Mit Musik jüdischer Komponisten Erinnerung an verfolgte jüdische Komponisten
Kempen · Der Kreis Viersen erinnerte in der Paterskirche an von den Nazis verfolgte jüdische Komponisten.
(tg) Auch in Kempen wurde am 27. Januar der Internationale Tag des Gedenkens an die Opfer des Holocaust begangen. Im Mittelpunkt der vom Kreis Viersen und der Volkshochschule ausgerichteten Gedenkfeier stand eine Auseinandersetzung mit dem Leben und Wirken dreier jüdischer Komponisten, die wie viele andere Künstler vom NS-Regime verfemt, aus rassistischen Gründen verfolgt und dem Vergessen preisgegeben wurden.
Kreisdirektor und Kulturdezernent Ingo Schabrich befasste sich in seinem Vortrag mit den Biografien von Erwin Schulhoff, Bohuslav Martinu und Gideon Klein. Umrahmt wurden seine Ausführungen durch Auszüge aus den Werken der Komponisten, die in wechselnden Besetzungen von Natalia Nolte (Violine), Andrea Gemsa (Viola), Corinna Stüttgen (Violoncello), Lena Veltkamp (Klarinette) und Lisa Richter (Klavier) – allesamt Dozentinnen an der Kreismusikschule – interpretiert wurden. Alle drei Komponisten stammten aus dem heutigen Tschechien, genossen eine exzellente musikalische Ausbildung und zählten zu den herausragenden musikalischen Talenten ihrer Zeit.
In ihren Werken verarbeiten sie Einflüsse der Neuen Musik sowie des Jazz und der modernen Tanzmusik – Stilrichtungen, die von den Nationalsozialisten als „entartet“ diffamiert wurden. Dem Tod als Künstler folgte die physische Vernichtung. Während es Martinu gelang, sich 1940 in die USA zu retten und auf diese Weise zu überleben, wurden Schulhoff und Klein 1941 von den Deutschen verhaftet und kamen 1942 beziehungsweise 1945 in Lagerhaft ums Leben. Klein, der nur 25 Jahre alt wurde, war im KZ Theresienstadt mit mitgefangenen Künstlern für ein vielfältiges Kulturleben verantwortlich, mit dem sie sich, so Schabrich, im Angesicht der Vernichtung „ihre Menschlichkeit“ bewahrten. Die musikalischen Kostproben reichten von Schulhoffs beschwingt-tänzerischem Stück „Susi“ bis hin zu Kleins dramatischem Streichertrio. Höchst aufwühlend auch die Sonatine für Klarinette und Klavier von Martinu mit ihren verspielt-virtuosen Passagen und dem düsteren Mittelsatz, in denen die beiden Instrumente in einen intensiven Dialog miteinander treten.
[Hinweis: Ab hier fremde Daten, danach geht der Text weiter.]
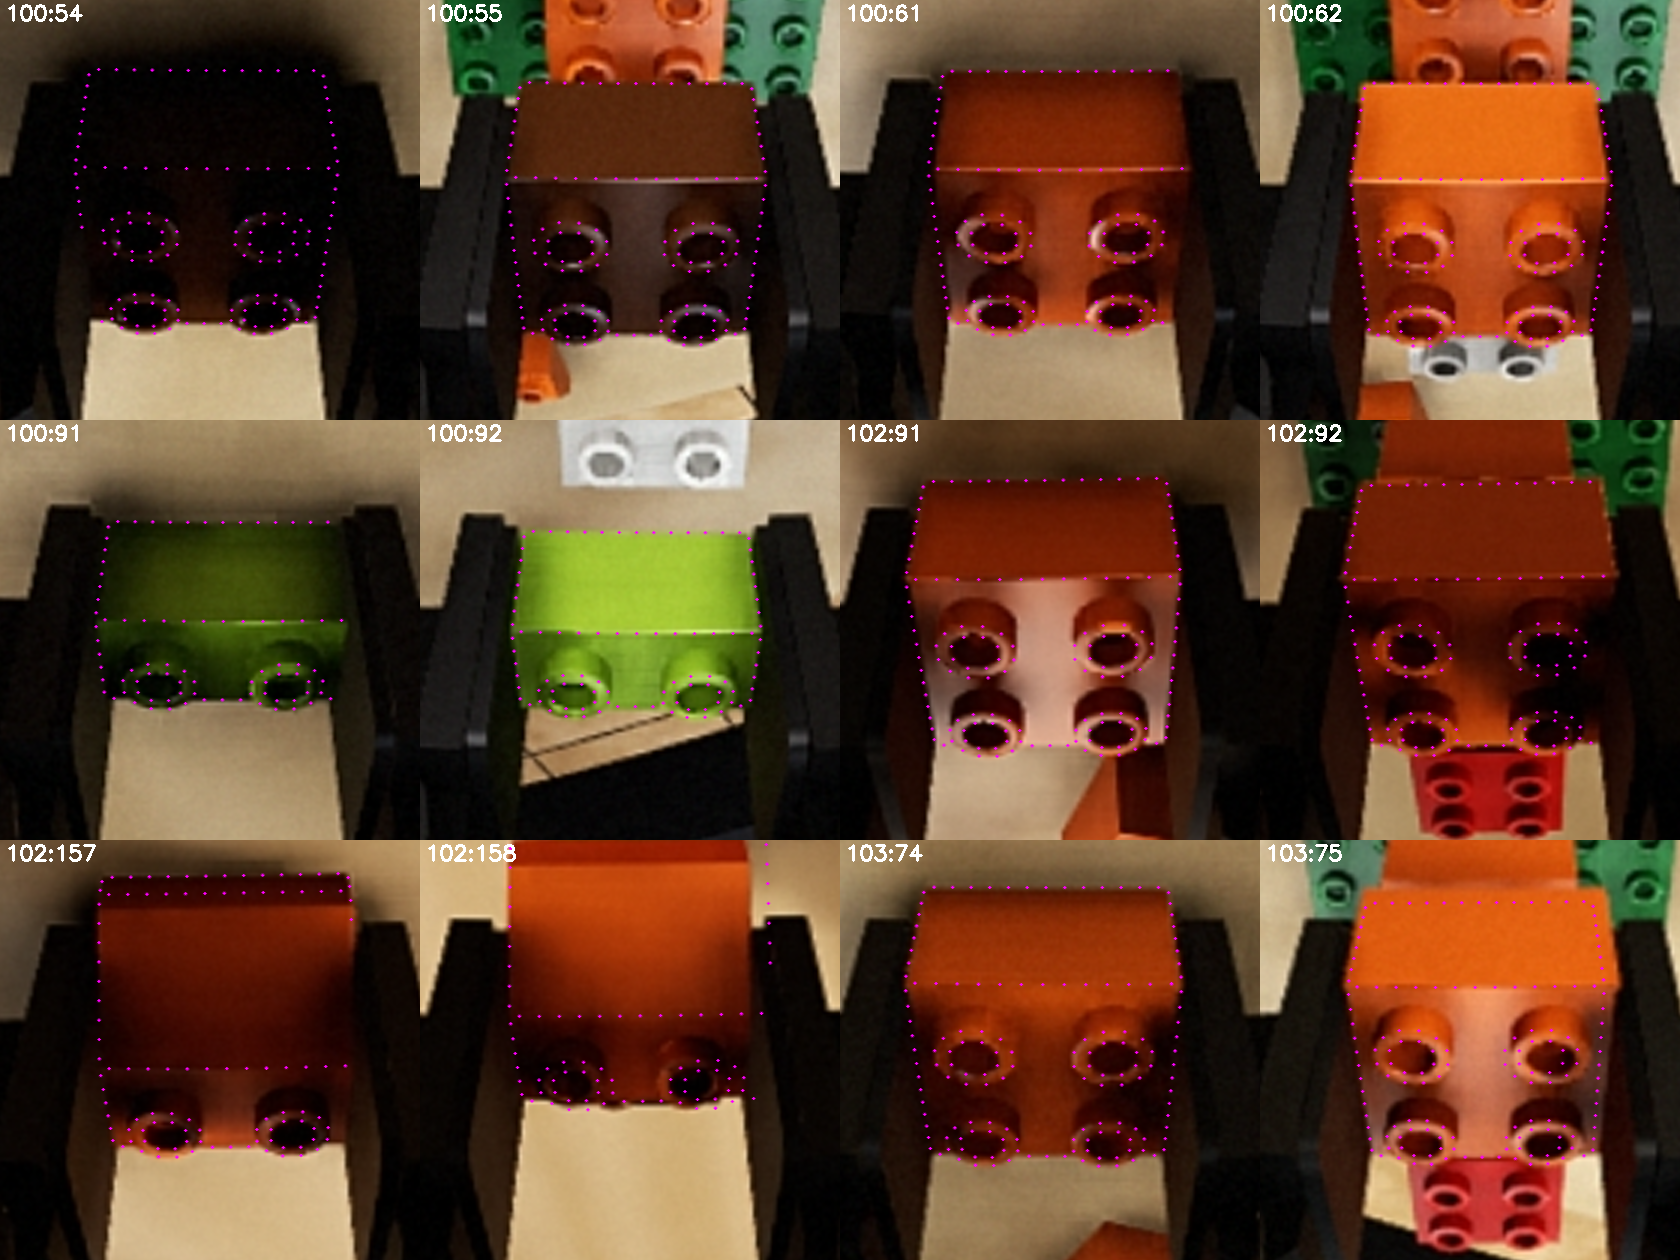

Alle Stücke stellten mit ihrer komplexen Tonalität und experimentellen Rhythmik große Anforderungen an die Musikerinnen.
„Die Erinnerung und die Mahnung zur Wachsamkeit dürfen nicht enden“, so Schabrich, der unter anderem auf den Antisemitismus-Skandal bei der letztjährigen Documenta verwies. Sicherlich hätte man dem Abend mehr als die etwa 50 Zuhörer gewünscht, die in die Paterskirche gekommen waren. Zuvor hatte bereits Bürgermeister Christoph Dellmans (parteilos) an der Stele am Rathaus der Kempener Holocaust-Opfer gedacht.